TFIID is a protein complex that contains both a TATA box-binding protein (TBP) and TBP-associated factors (TAFs). The TBP resembles a saddle-like structure that binds the TATA box region of the promoter. This causes the bending and possible unwinding of the DNA, which is necessary to initiate transcription. In organisms that contain TATA box-containing genes, the TBP can locate and bind to the TATA box. However, in TATA box-less organisms, TAF’s helps the TBP select its binding location on the core promoter region. In both TATA box-containing and TATA box-less organisms, TAF’s facilitate the binding of the TBP and thus increase transcriptional efficiency.

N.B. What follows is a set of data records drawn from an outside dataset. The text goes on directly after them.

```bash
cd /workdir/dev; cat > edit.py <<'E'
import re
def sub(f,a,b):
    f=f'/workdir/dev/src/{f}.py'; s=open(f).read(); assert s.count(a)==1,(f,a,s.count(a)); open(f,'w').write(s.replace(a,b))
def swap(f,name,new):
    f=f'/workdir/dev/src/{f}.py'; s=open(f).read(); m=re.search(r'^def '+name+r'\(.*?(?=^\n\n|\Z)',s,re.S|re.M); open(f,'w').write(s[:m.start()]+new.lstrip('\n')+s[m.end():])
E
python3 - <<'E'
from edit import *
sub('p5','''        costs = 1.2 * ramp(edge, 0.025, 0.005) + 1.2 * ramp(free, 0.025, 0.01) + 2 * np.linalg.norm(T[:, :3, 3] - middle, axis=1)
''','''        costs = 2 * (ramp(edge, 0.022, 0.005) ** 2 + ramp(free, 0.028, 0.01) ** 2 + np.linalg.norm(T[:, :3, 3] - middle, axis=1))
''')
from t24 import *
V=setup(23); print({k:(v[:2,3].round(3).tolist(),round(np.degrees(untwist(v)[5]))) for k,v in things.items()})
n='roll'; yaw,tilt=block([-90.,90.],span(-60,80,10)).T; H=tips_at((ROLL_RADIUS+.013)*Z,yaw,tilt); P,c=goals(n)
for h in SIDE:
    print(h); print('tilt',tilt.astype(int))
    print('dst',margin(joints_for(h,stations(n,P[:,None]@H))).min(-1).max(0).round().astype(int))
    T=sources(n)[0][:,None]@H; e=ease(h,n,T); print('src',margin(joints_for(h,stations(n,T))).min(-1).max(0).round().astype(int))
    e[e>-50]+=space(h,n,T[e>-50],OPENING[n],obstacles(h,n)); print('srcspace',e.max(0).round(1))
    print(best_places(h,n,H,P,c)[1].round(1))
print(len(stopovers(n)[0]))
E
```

TFIIA binds to the TBP and interacts with a site within the TATA box region (1). This protein factor serves to stabilize the interactions between the DNA and the TBP. TFIIA also binds activators and displaces repressors, which is necessary for transcriptional activation. Activators and repressors control the level of expression for a certain gene by either promoting (activators) or inhibiting (repressors) the binding of RNA polymerase.
TFIIB also serves to stabilize TBP-DNA interactions (6). This protein factor binds to the TBP, but interacts with the TATA box region at a site further downstream (closer to the start site) than TFIIA does. TFIIB serves as an appropriate spacer or linker between the TBP and RNA Polymerase II allowing enzyme’s catalytic site to line up with the transcription start site on the DNA.
TFIIF binds to a subunit region of RNA polymerase II known as RAP30. As a sub-complex, TFIIF then causes RNA polymerase II to bind the TBP, which positions the enzyme at its appropriate location to initiate transcription.
TFIIE binds to the promoter-bound complex after RNA polymerase II has bound. This protein factor is thought to recruit TFIIH and stimulate several of its activities. TFIIE may also serve in stabilizing the DNA double helix in its unwound state, which is necessary for transcription initiation.
TFIIH consists of two sub-complexes: core TFIIH and the cyclin/Cdk sub-complex (1). When TFIIH binds to the promoter-bound complex, it displays two main functions: ATP-dependent helicase activity and CTD-kinase activity. Two subunits of core TFIIH, XPB/ERCC3 and XPD/ERCC2, perform helicase activity, which unwinds the DNA double helix and prepares it for initiation. The cyclin/Cdk sub-complexes perform CTD-kinase activity by phosphorylating the CTD of Rpb1 in RNA polymerase II. As explained above, Rpb1 in its phosphorylated state causes the enzyme to move from the initiation stage to the elongation stage of transcription.